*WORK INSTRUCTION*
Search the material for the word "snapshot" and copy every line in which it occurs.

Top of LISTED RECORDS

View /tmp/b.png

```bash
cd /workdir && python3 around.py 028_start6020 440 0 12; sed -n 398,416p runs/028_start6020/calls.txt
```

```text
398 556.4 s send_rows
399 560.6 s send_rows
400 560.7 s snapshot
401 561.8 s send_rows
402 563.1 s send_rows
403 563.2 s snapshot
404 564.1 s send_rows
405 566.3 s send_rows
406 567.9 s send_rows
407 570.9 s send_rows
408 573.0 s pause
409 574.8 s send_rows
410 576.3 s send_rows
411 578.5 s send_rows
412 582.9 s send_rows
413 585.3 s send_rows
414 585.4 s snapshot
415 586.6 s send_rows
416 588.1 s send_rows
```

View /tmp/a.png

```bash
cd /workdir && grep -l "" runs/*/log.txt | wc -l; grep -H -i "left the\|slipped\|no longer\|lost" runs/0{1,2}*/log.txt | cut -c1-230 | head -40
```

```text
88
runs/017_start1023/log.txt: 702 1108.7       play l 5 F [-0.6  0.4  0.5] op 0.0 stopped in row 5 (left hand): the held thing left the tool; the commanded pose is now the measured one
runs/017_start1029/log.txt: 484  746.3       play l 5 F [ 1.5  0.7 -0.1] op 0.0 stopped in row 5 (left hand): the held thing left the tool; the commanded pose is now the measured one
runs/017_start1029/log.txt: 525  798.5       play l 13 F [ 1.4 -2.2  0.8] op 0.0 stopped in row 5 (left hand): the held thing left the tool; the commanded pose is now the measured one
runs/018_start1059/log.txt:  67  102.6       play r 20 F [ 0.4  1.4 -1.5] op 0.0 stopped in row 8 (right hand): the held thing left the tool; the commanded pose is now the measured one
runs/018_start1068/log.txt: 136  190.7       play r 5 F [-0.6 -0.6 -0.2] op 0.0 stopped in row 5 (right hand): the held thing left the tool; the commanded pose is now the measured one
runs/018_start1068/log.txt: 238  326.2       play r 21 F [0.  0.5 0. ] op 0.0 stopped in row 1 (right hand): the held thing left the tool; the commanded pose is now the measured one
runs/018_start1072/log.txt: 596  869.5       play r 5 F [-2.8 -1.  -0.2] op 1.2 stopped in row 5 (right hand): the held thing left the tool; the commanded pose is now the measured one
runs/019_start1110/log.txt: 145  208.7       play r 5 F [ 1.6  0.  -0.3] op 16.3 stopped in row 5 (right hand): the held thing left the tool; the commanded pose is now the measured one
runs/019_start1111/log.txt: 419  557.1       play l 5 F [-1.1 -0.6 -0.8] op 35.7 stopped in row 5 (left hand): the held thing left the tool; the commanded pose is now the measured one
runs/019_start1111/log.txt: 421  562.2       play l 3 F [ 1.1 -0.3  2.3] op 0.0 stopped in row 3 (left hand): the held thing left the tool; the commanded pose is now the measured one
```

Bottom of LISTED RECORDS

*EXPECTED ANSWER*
400 560.7 s snapshot
403 563.2 s snapshot
414 585.4 s snapshot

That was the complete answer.